Der Onlinehandel unterliegt einem stetigen Wandel – aktuelle Trends und saisonale Schwankungen beeinflussen die Artikel- und Auftragsstruktur. Mit der steigenden Vielfalt an Produkten und der variierenden Auftragsstruktur wächst mit der Zeit auch das Spektrum an Versandkartonagen. Obwohl die zur Verfügung stehenden Verpackungen immer vielfältiger werden, nimmt der Volumennutzungsgrad häufig ab. Wenig Platz beanspruchende Artikel wie Parfums, Kosmetika oder Schmuck landen in überdimensionierten Kartons. Das liegt vor allem daran, dass Verpackungen nicht auf die veränderten Anforderungen wie Abmessungen und Gewicht der Produkte und Aufträge abgestimmt sind. Dieses Problem adressieren Forschende am Fraunhofer IML mit der Kartonset-Optimierungssoftware CASTN (Carton Set Optimization). Die Entwicklung der Software wurde vom Fraunhofer-Leistungszentrum für Logistik und IT gefördert.

CASTN stellt für Versandunternehmen ein optimal auf deren jeweilige Auftrags- und Artikelstruktur abgestimmtes Kartonset zusammen. »Will ein Händler etwa ein Set mit zehn verschiedenen Kartons an seinen Packstationen einsetzen, so müssen diese auf die Auftrags- und Artikelstruktur angepasst werden, um den bestmöglichen Volumennutzungsgrad zu erzielen.

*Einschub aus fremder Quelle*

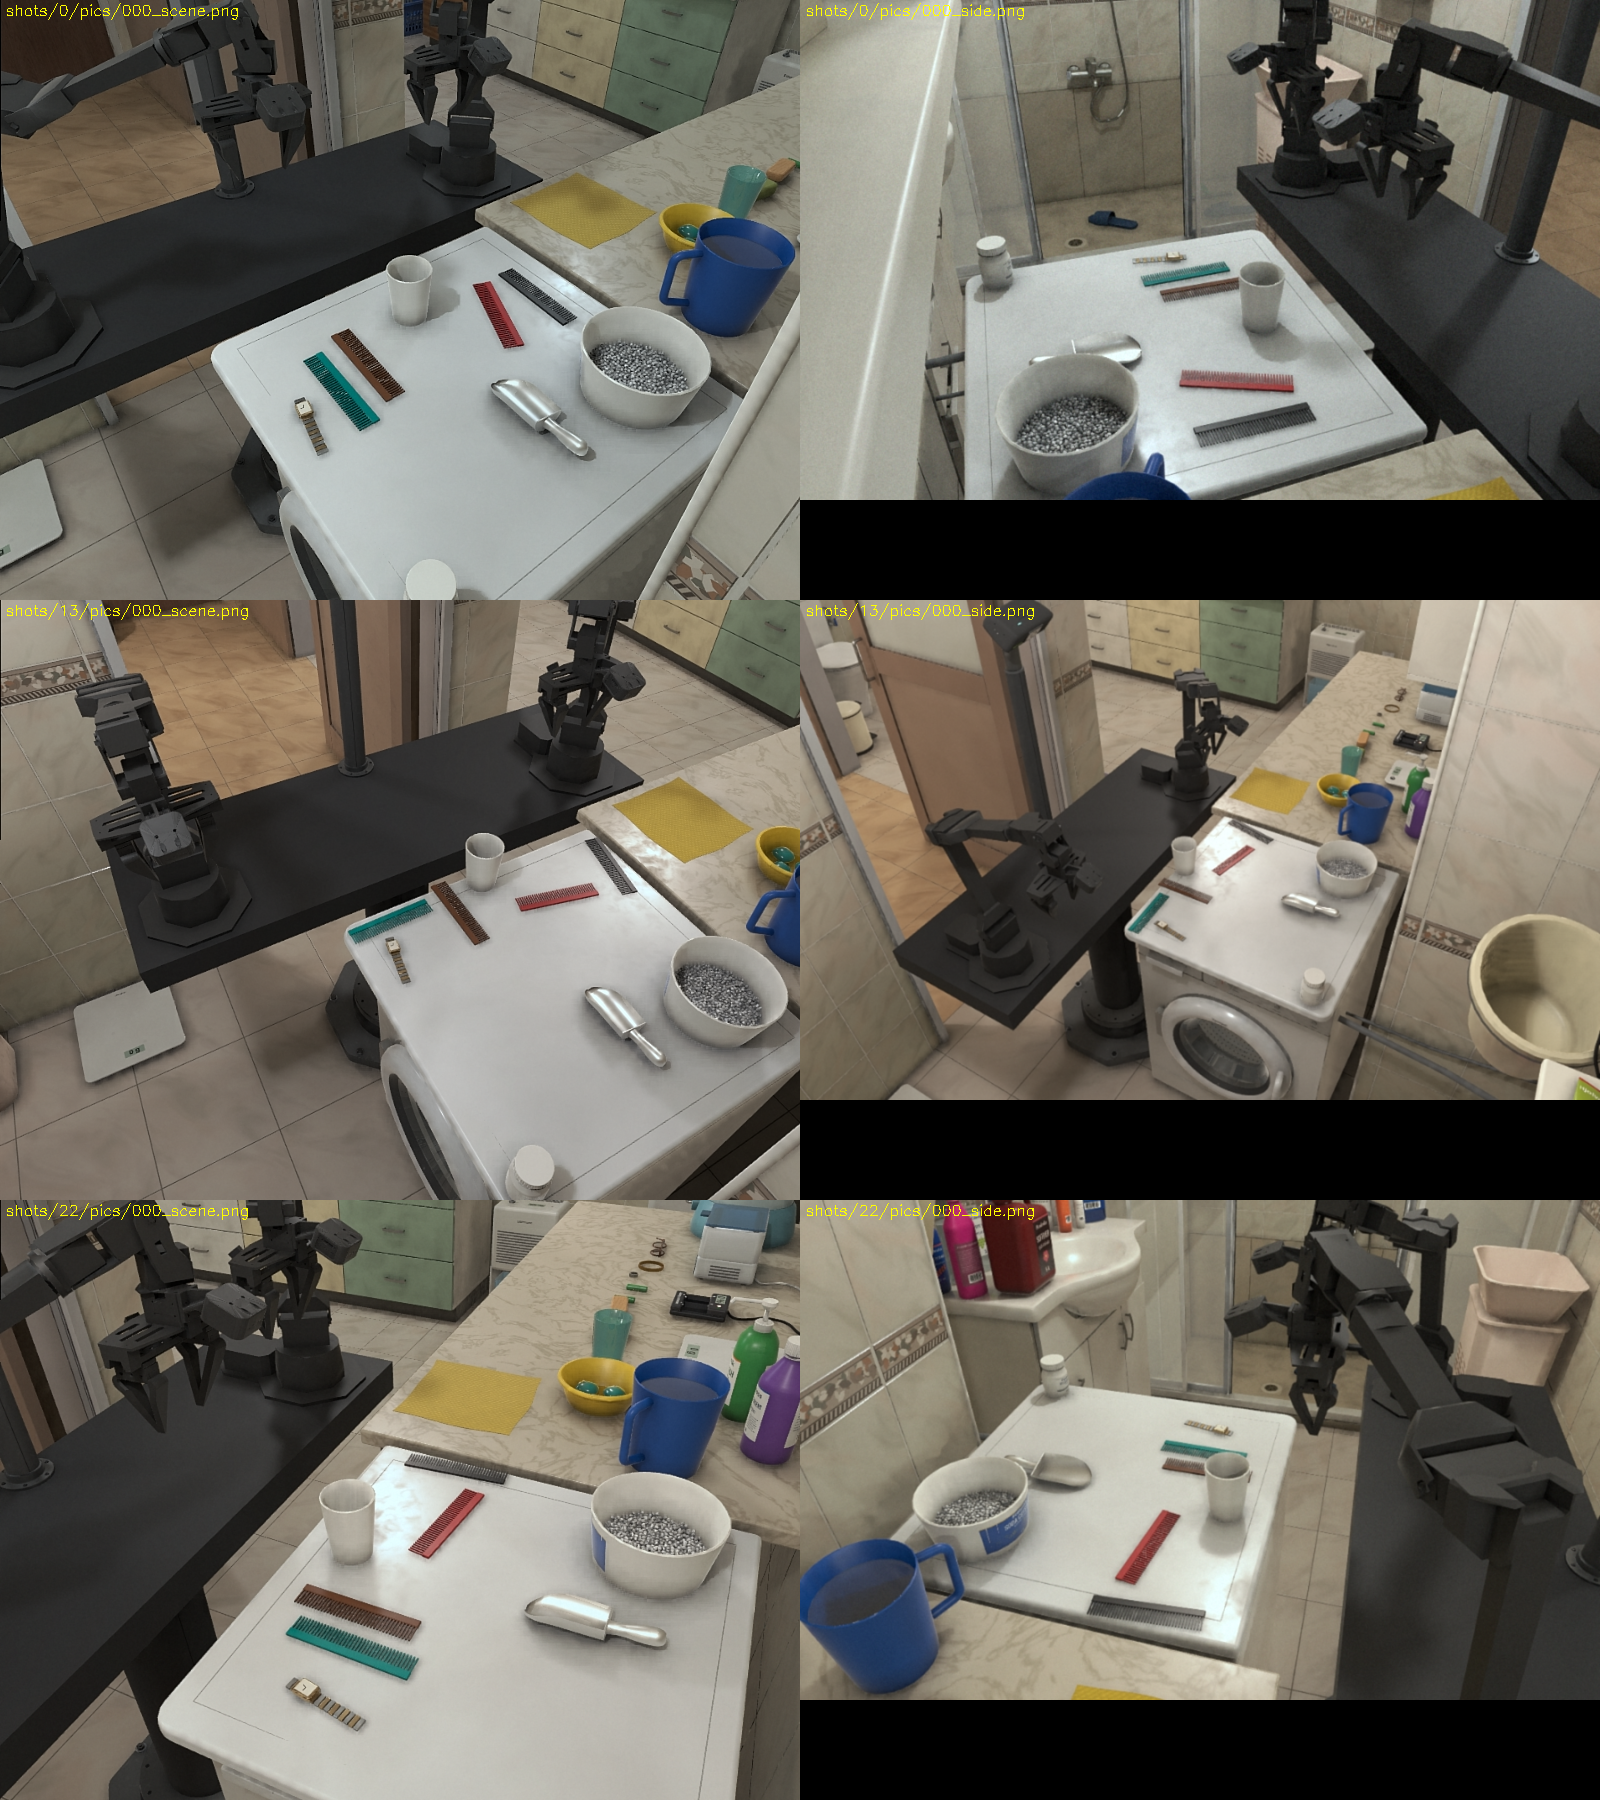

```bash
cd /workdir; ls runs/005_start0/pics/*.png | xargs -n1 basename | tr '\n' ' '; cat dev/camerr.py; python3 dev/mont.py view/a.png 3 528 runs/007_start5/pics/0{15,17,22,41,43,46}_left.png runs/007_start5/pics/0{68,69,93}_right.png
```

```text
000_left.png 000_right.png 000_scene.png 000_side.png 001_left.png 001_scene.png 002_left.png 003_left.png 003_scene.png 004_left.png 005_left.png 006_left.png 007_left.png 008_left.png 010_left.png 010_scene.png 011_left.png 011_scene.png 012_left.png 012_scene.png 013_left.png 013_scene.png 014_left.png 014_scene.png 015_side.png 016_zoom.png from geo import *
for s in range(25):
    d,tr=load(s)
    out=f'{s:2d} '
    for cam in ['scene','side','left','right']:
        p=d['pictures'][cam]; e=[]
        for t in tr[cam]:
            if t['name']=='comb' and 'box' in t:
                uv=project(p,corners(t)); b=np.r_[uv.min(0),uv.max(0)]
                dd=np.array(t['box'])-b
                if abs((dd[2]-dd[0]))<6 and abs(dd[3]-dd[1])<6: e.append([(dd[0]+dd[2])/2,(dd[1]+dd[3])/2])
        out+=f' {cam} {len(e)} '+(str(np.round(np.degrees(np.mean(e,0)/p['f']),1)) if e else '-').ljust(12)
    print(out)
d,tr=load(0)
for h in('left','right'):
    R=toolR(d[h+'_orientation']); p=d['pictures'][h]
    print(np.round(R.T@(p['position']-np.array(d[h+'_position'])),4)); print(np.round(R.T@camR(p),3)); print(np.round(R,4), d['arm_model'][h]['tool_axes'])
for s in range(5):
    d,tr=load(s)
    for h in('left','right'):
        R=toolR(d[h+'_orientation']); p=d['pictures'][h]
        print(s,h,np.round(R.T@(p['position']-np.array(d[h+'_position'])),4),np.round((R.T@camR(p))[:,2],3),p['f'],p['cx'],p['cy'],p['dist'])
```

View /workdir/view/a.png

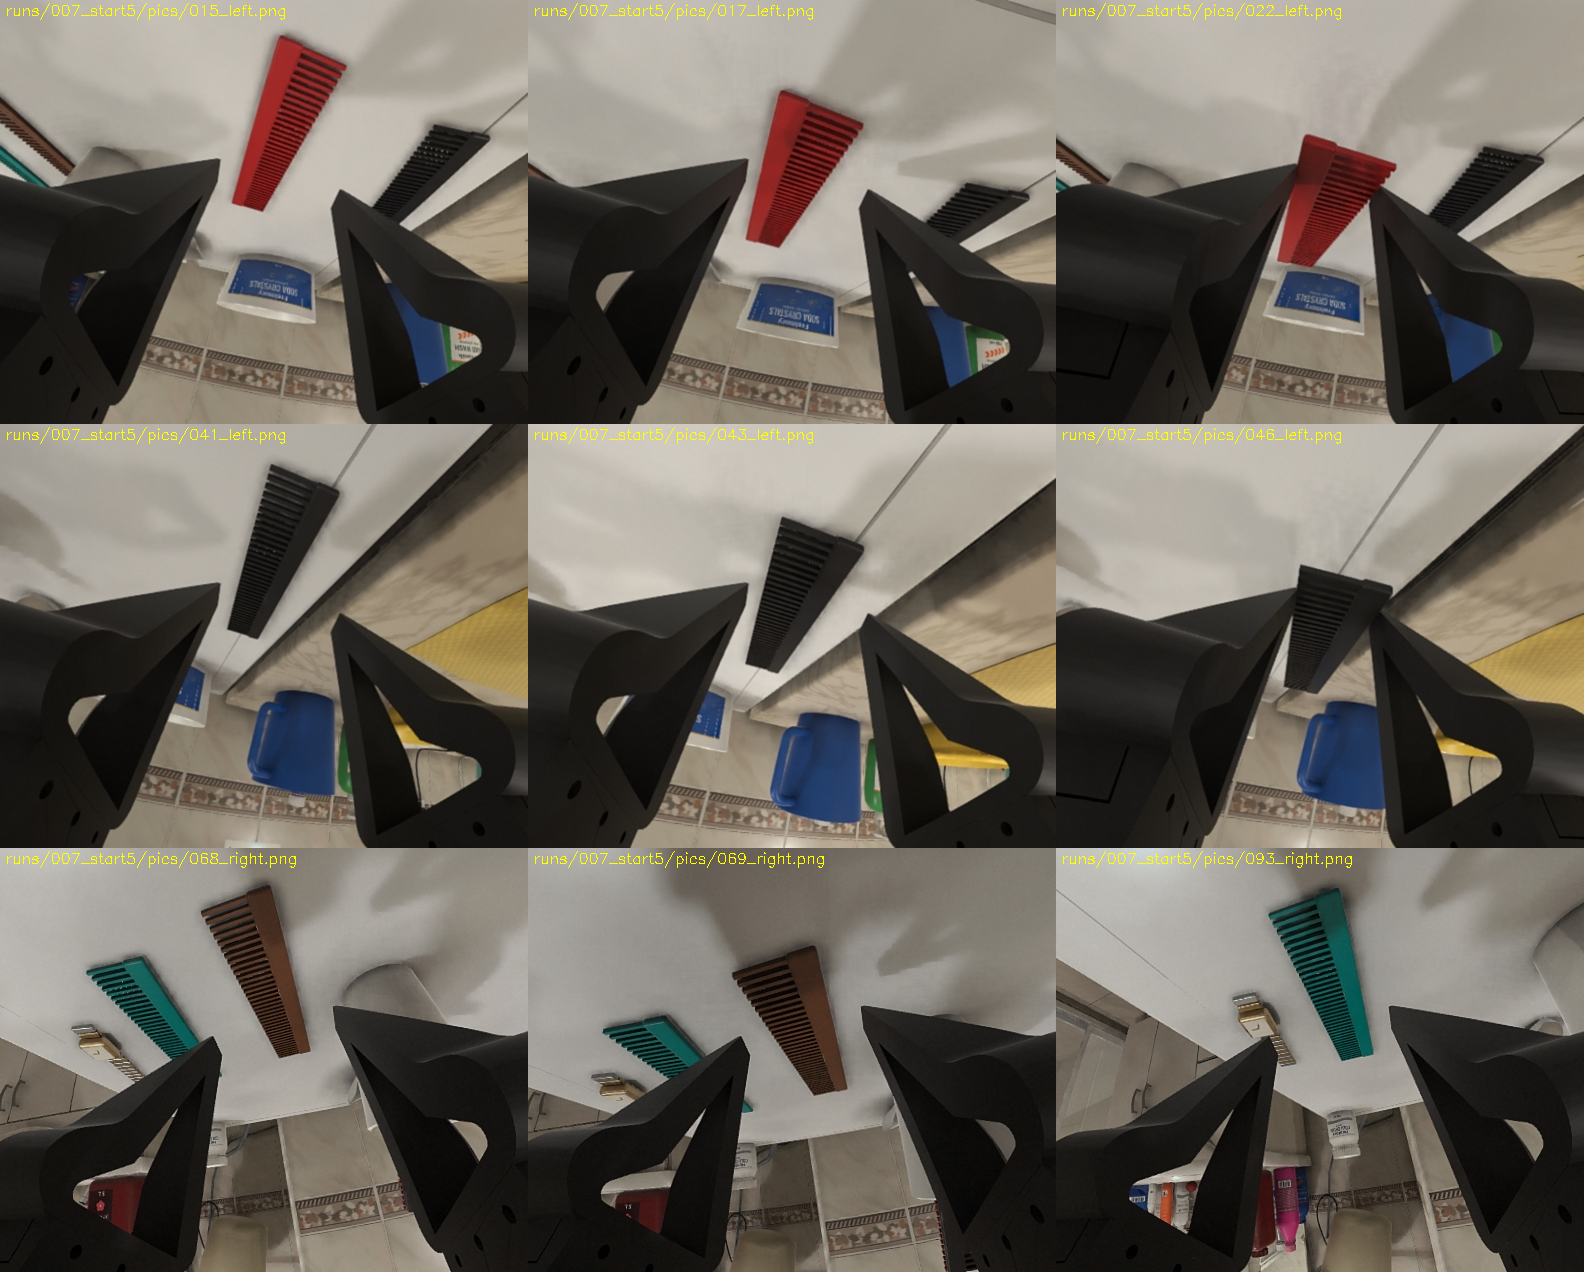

Die Produkte müssen also möglichst viel Volumen des Kartons ausfüllen, sodass nur wenig Füllmaterial wie Polsterfolie verwendet werden muss«, erläutert Lukas Lehmann, Wissenschaftler am Fraunhofer IML. Um dies zu realisieren, spielt das Entwicklerteam des Fraunhofer IML die Kundendaten (Bestell- und Artikelstammdaten sowie Verpackungsspezifikationen) in CASTN ein. Um einen repräsentativen Zeitraum und saisonale Schwankungen abzubilden, bewähren sich in der Regel die Daten eines Jahres. Mithilfe dieser Inputparameter berechnen zwei miteinander verknüpfte Software-Algorithmen im Zusammenspiel das optimale Kartonset. Dabei werden Kundenanforderungen wie minimale oder maximale Packgrößen ebenso berücksichtigt wie die Vorgaben der Logistikdienstleister.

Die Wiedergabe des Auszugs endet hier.